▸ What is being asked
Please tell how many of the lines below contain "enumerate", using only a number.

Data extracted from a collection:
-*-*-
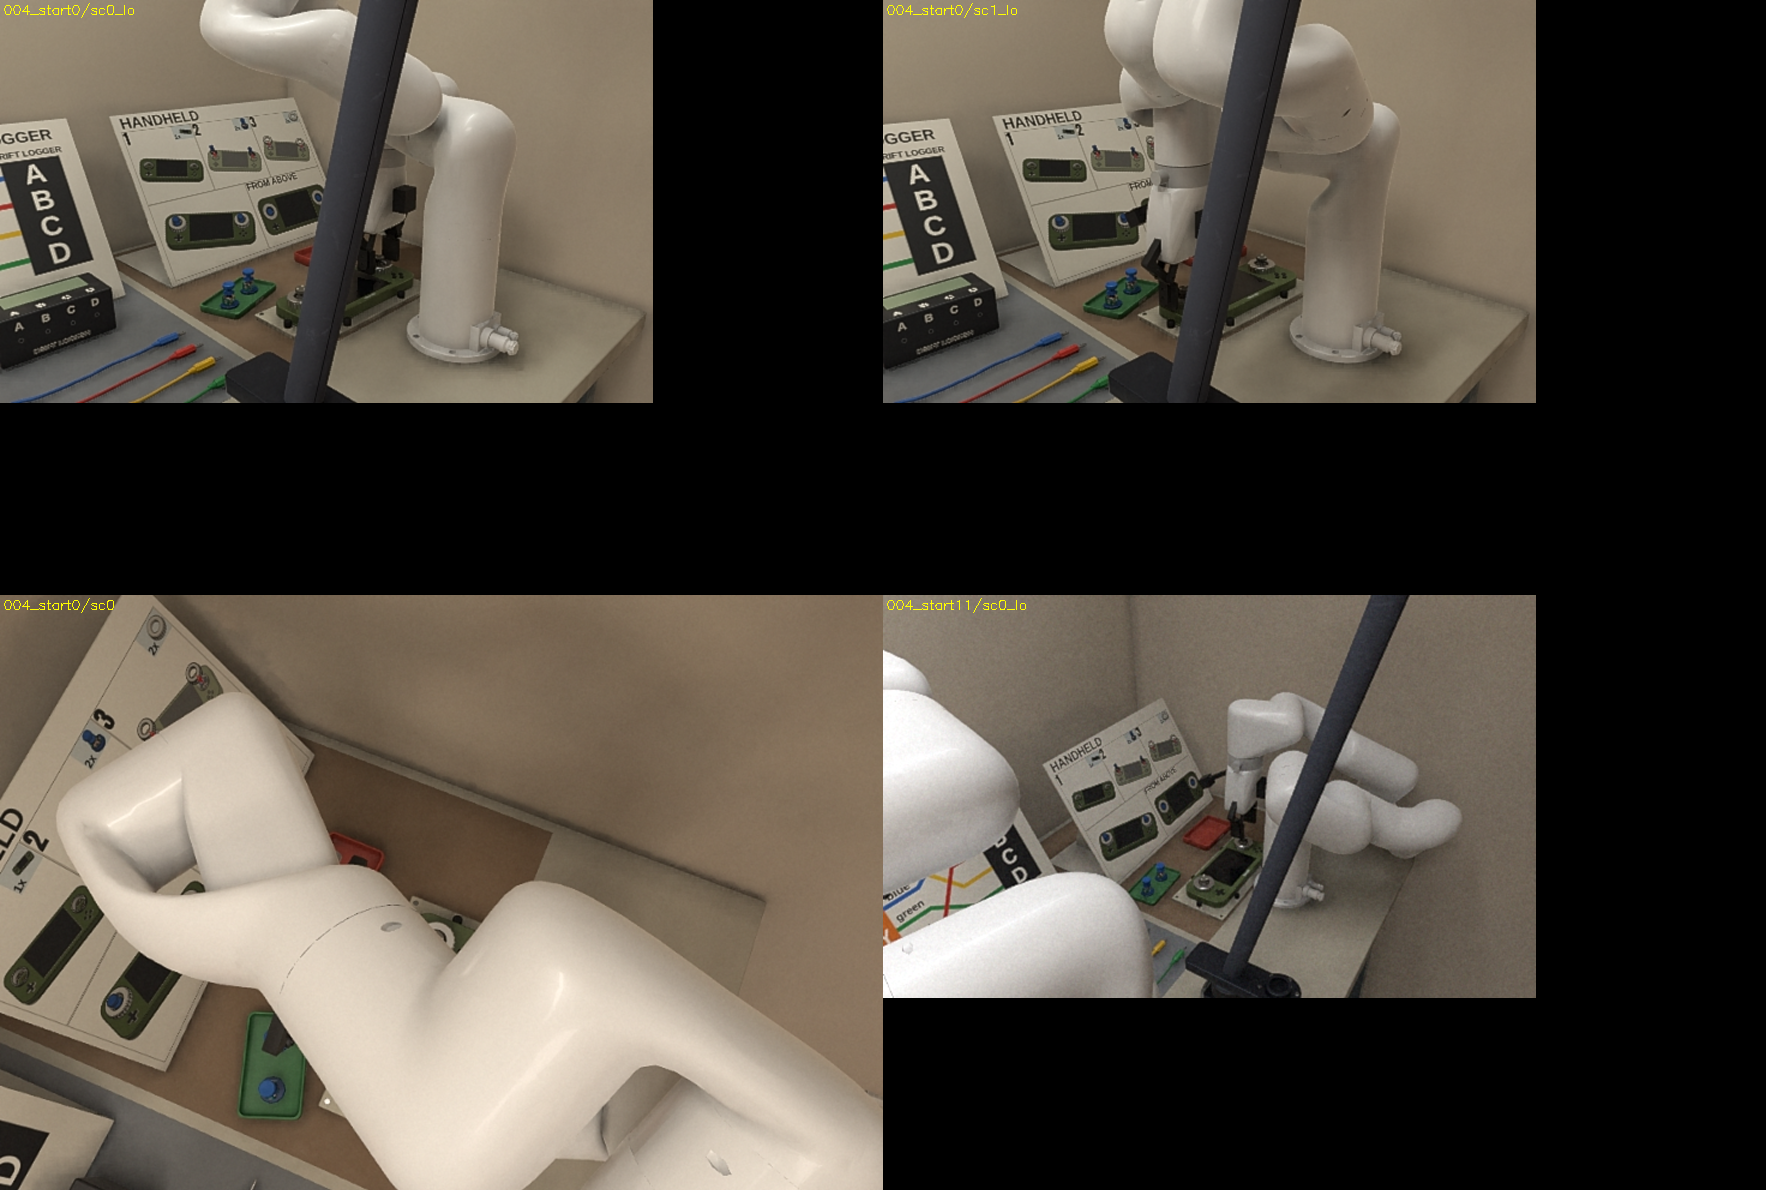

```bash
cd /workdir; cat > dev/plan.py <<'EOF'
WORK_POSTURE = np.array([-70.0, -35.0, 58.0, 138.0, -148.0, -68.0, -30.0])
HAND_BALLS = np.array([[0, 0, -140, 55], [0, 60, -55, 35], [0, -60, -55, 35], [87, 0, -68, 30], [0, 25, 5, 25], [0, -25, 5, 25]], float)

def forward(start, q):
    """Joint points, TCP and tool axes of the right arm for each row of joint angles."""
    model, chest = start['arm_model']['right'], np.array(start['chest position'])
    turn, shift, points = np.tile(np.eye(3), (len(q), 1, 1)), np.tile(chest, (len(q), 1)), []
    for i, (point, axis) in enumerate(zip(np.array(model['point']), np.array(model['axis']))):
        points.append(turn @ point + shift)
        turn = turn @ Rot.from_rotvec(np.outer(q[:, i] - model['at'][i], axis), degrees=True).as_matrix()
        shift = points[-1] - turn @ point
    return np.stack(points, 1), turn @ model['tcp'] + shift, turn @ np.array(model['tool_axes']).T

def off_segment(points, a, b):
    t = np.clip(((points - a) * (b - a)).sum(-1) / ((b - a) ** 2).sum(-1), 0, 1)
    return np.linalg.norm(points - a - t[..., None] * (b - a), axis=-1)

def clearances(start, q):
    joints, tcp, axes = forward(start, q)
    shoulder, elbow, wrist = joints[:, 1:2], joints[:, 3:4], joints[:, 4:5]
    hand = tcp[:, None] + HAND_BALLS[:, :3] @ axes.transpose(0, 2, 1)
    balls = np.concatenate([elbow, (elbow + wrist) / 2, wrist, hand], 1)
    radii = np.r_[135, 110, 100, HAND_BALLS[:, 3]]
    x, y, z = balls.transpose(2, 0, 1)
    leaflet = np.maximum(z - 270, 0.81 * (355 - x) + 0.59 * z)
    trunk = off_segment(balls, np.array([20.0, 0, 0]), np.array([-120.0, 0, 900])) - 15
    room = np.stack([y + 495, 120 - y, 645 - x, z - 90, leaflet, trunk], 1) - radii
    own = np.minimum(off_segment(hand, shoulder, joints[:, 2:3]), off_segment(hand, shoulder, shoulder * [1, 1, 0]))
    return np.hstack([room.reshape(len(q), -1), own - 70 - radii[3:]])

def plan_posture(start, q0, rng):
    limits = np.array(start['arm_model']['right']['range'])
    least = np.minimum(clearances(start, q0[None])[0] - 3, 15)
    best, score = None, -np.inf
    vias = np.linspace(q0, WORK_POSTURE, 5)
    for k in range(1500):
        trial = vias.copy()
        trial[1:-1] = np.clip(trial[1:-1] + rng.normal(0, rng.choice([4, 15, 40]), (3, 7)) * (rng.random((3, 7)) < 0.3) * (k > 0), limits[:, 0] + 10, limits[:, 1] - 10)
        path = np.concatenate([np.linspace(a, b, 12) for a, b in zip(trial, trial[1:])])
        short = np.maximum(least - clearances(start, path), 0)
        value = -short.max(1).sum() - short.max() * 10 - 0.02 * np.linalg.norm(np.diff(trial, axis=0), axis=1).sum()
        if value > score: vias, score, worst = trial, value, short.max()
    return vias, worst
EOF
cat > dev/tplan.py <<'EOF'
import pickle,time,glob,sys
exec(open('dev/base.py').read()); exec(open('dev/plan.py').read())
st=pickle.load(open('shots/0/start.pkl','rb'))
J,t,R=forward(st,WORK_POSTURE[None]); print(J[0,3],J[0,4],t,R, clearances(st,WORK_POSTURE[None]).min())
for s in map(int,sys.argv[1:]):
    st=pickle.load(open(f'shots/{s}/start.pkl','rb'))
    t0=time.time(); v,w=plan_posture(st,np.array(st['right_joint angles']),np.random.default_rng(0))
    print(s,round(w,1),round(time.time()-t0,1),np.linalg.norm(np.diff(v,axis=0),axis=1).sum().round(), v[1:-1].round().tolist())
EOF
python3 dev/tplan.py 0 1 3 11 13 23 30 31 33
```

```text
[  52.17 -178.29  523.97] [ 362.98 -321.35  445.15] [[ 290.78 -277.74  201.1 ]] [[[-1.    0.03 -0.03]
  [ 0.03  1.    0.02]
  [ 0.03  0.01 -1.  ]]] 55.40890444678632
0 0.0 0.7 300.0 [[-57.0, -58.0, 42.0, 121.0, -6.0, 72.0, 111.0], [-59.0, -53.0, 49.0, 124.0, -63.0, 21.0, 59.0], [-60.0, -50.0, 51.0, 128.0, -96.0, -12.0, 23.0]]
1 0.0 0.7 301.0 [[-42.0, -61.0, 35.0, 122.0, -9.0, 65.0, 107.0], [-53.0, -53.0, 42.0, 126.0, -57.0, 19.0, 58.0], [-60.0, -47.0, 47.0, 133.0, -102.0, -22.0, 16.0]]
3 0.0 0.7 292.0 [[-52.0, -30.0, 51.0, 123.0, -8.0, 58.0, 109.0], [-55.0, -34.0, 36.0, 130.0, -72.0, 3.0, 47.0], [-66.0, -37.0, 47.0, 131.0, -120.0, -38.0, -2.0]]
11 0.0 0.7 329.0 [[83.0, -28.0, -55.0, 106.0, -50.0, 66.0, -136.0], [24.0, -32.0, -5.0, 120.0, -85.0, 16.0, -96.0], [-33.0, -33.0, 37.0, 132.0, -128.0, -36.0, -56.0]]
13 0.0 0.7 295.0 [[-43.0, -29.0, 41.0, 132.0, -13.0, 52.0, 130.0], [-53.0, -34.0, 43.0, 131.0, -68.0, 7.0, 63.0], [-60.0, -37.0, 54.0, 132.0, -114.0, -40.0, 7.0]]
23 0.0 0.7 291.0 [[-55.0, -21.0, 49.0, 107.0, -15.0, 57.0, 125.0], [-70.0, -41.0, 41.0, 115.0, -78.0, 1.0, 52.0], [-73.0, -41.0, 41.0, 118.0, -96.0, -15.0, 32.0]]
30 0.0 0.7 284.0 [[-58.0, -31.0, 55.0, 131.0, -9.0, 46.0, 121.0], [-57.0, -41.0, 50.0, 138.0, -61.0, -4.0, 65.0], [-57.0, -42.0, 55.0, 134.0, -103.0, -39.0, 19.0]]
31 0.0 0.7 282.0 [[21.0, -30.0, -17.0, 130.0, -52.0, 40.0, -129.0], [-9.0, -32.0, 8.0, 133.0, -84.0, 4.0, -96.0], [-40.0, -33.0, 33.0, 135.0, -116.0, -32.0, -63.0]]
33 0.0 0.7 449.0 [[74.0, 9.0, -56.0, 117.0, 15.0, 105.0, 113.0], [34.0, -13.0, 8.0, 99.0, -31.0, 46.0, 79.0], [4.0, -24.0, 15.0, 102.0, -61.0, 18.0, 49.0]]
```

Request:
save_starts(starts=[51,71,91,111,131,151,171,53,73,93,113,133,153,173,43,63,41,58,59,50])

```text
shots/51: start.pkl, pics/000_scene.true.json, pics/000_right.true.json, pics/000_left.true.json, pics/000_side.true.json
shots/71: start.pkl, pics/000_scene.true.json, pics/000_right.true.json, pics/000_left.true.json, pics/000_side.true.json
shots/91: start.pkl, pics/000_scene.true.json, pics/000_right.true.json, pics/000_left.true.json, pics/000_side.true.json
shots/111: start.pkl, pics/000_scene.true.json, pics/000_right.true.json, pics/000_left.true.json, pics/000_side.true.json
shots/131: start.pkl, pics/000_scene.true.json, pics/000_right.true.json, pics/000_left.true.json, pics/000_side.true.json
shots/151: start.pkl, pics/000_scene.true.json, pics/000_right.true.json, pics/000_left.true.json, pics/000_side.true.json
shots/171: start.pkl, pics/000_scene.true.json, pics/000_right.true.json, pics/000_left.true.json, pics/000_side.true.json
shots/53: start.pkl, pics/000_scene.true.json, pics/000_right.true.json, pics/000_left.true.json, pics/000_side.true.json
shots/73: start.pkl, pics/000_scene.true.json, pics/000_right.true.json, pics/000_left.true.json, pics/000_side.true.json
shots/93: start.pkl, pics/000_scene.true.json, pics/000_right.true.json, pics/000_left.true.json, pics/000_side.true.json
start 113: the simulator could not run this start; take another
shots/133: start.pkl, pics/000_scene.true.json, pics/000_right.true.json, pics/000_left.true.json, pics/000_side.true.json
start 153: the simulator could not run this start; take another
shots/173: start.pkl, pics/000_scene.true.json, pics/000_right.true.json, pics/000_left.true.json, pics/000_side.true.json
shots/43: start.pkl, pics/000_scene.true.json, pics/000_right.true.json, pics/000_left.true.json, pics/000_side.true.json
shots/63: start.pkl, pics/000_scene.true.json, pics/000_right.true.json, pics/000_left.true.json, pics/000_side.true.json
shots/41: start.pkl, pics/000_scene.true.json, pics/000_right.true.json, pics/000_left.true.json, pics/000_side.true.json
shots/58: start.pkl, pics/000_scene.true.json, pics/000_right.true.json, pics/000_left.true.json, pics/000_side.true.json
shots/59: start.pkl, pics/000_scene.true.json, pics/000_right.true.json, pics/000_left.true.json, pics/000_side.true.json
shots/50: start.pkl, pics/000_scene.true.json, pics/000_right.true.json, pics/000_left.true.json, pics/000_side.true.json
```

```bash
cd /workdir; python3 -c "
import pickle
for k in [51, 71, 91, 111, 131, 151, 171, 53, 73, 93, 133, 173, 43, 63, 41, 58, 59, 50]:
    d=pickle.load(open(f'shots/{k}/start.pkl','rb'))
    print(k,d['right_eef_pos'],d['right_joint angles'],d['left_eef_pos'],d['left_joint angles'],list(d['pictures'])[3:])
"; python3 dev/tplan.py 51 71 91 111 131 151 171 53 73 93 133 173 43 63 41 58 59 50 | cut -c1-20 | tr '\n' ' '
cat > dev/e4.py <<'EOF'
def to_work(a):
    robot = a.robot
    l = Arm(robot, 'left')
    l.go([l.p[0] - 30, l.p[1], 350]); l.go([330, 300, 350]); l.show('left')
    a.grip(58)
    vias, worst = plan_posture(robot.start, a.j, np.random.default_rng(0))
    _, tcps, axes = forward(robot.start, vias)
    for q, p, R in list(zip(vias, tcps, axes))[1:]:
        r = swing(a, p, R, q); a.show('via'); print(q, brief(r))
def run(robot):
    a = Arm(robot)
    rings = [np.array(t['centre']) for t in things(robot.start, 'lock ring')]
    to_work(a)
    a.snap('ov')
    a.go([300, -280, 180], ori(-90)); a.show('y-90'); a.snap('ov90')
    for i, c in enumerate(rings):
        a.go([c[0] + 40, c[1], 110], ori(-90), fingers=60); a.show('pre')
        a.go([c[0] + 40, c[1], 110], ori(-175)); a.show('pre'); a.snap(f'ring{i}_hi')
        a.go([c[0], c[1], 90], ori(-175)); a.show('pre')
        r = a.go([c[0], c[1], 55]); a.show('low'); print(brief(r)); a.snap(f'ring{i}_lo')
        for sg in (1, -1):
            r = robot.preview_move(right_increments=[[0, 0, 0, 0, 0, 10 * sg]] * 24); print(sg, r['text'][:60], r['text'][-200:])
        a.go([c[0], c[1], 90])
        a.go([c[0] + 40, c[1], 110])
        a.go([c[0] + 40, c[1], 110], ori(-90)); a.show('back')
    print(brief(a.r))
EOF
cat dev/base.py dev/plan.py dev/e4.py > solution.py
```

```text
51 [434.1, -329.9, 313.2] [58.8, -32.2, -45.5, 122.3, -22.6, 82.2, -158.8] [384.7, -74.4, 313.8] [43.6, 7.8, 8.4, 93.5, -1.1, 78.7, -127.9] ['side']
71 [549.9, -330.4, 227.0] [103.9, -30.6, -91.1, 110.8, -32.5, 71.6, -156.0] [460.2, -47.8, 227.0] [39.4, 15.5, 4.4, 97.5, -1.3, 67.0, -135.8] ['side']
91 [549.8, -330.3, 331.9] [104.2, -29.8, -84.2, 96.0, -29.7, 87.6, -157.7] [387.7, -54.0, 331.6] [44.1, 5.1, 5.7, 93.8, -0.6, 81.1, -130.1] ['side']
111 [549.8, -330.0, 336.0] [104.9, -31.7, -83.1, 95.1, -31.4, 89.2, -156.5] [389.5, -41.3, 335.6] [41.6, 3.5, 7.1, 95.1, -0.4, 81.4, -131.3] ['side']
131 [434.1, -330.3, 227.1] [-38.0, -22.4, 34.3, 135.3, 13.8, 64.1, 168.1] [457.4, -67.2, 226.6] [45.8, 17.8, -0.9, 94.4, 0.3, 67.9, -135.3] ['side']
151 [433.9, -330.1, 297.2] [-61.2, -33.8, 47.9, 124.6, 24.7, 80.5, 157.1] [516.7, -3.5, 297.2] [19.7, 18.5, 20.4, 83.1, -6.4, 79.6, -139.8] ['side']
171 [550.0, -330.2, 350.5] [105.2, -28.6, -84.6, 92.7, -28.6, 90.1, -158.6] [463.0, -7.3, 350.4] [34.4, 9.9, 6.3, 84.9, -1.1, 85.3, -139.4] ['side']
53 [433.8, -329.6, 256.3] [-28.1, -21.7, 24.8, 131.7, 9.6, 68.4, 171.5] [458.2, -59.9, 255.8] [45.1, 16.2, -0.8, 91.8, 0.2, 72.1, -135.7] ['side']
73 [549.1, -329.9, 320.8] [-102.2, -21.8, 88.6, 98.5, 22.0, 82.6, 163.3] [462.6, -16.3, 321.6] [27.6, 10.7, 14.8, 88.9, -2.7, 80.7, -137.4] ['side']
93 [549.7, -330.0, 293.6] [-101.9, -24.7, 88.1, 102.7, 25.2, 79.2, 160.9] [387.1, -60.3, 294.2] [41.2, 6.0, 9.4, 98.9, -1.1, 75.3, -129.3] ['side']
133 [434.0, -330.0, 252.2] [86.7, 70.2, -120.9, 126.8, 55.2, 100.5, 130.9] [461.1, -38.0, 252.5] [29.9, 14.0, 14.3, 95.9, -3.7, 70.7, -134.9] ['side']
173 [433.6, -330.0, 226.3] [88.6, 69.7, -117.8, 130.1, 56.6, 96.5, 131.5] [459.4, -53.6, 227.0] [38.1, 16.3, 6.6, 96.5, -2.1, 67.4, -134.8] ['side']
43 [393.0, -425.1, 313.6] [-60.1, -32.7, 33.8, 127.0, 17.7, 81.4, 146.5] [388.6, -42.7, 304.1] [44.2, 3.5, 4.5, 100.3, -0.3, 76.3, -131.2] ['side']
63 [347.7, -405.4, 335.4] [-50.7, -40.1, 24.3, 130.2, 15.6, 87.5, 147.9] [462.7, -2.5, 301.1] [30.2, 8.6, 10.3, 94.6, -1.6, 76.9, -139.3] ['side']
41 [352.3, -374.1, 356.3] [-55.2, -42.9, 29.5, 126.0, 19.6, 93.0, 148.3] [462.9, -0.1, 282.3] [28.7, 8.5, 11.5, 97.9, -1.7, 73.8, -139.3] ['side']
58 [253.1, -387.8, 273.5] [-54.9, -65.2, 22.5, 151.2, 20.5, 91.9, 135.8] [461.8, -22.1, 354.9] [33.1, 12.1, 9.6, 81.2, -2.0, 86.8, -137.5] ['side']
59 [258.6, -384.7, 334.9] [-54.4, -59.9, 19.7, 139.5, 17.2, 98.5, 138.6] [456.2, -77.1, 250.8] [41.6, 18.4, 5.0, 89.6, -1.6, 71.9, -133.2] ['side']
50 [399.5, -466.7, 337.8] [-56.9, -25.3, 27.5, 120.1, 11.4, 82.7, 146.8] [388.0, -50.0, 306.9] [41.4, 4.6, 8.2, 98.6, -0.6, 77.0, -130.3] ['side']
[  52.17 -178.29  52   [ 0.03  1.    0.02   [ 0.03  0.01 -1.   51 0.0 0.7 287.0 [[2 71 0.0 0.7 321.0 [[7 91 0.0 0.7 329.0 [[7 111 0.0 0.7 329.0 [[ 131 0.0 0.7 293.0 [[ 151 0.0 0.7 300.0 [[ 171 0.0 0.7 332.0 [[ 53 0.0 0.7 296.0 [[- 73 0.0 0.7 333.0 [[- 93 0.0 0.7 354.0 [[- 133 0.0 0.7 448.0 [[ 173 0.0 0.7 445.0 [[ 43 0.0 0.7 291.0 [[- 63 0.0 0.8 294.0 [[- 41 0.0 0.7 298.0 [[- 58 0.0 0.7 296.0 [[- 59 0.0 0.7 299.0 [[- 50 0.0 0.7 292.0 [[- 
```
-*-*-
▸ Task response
2